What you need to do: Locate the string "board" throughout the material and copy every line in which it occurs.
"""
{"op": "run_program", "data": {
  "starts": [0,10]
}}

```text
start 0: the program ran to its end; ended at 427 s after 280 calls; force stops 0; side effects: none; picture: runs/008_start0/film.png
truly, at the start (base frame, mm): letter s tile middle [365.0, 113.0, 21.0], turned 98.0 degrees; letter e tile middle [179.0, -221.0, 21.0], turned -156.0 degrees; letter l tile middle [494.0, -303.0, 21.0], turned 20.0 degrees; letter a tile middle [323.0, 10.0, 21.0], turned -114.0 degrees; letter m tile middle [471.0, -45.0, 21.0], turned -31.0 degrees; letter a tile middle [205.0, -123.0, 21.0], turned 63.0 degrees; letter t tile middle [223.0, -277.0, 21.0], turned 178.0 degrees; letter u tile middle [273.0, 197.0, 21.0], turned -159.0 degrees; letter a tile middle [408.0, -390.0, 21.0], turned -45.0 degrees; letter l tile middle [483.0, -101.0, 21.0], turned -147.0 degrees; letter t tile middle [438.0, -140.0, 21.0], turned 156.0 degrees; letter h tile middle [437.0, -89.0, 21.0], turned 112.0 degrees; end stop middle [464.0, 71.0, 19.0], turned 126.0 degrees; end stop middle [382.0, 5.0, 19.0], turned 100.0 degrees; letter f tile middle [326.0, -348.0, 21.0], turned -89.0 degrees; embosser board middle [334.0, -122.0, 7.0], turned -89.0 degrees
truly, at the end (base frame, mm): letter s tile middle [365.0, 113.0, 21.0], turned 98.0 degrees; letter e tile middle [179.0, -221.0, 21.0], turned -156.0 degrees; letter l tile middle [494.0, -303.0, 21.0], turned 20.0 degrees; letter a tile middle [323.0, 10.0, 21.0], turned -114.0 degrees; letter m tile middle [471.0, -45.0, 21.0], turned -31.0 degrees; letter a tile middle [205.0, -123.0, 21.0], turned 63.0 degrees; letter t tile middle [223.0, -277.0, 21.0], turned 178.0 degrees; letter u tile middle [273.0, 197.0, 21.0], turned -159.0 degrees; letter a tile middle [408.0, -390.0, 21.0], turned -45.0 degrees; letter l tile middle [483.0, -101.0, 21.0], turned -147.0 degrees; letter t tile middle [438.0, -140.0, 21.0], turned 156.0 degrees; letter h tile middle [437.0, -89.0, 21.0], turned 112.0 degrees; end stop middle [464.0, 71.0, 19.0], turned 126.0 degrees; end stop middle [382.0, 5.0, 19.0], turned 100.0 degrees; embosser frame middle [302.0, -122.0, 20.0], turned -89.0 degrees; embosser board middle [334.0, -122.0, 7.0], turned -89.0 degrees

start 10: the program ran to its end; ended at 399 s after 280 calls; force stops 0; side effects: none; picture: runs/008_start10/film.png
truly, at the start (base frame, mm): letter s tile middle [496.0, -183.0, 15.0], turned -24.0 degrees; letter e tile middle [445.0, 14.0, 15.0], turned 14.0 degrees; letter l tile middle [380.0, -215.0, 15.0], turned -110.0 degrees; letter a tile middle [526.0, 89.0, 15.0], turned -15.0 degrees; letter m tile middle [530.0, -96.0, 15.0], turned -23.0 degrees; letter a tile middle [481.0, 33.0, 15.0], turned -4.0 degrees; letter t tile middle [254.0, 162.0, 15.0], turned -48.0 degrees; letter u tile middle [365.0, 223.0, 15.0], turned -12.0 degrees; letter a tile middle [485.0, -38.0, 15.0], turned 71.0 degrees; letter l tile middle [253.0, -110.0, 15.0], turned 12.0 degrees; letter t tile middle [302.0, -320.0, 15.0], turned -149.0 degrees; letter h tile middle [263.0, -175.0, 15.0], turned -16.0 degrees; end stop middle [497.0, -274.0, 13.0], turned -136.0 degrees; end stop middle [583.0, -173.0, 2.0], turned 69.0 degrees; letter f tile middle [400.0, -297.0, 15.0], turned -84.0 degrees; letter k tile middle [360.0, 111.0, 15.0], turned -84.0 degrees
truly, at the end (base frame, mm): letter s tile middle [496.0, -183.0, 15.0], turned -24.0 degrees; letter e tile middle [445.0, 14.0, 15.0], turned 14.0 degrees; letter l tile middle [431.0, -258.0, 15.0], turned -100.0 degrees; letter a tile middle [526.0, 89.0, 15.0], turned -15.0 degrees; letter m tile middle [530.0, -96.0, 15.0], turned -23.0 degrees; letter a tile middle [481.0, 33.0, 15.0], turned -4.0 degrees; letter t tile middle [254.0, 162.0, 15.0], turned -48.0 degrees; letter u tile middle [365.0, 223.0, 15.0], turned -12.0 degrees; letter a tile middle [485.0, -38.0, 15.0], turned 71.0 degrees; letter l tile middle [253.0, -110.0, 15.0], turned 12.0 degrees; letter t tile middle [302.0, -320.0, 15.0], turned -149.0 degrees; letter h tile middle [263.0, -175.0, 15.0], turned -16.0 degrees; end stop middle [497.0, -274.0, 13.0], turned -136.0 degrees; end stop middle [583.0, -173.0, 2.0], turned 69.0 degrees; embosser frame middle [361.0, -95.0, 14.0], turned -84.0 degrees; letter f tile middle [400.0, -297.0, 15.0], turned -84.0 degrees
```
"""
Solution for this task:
truly, at the start (base frame, mm): letter s tile middle [365.0, 113.0, 21.0], turned 98.0 degrees; letter e tile middle [179.0, -221.0, 21.0], turned -156.0 degrees; letter l tile middle [494.0, -303.0, 21.0], turned 20.0 degrees; letter a tile middle [323.0, 10.0, 21.0], turned -114.0 degrees; letter m tile middle [471.0, -45.0, 21.0], turned -31.0 degrees; letter a tile middle [205.0, -123.0, 21.0], turned 63.0 degrees; letter t tile middle [223.0, -277.0, 21.0], turned 178.0 degrees; letter u tile middle [273.0, 197.0, 21.0], turned -159.0 degrees; letter a tile middle [408.0, -390.0, 21.0], turned -45.0 degrees; letter l tile middle [483.0, -101.0, 21.0], turned -147.0 degrees; letter t tile middle [438.0, -140.0, 21.0], turned 156.0 degrees; letter h tile middle [437.0, -89.0, 21.0], turned 112.0 degrees; end stop middle [464.0, 71.0, 19.0], turned 126.0 degrees; end stop middle [382.0, 5.0, 19.0], turned 100.0 degrees; letter f tile middle [326.0, -348.0, 21.0], turned -89.0 degrees; embosser board middle [334.0, -122.0, 7.0], turned -89.0 degrees
truly, at the end (base frame, mm): letter s tile middle [365.0, 113.0, 21.0], turned 98.0 degrees; letter e tile middle [179.0, -221.0, 21.0], turned -156.0 degrees; letter l tile middle [494.0, -303.0, 21.0], turned 20.0 degrees; letter a tile middle [323.0, 10.0, 21.0], turned -114.0 degrees; letter m tile middle [471.0, -45.0, 21.0], turned -31.0 degrees; letter a tile middle [205.0, -123.0, 21.0], turned 63.0 degrees; letter t tile middle [223.0, -277.0, 21.0], turned 178.0 degrees; letter u tile middle [273.0, 197.0, 21.0], turned -159.0 degrees; letter a tile middle [408.0, -390.0, 21.0], turned -45.0 degrees; letter l tile middle [483.0, -101.0, 21.0], turned -147.0 degrees; letter t tile middle [438.0, -140.0, 21.0], turned 156.0 degrees; letter h tile middle [437.0, -89.0, 21.0], turned 112.0 degrees; end stop middle [464.0, 71.0, 19.0], turned 126.0 degrees; end stop middle [382.0, 5.0, 19.0], turned 100.0 degrees; embosser frame middle [302.0, -122.0, 20.0], turned -89.0 degrees; embosser board middle [334.0, -122.0, 7.0], turned -89.0 degrees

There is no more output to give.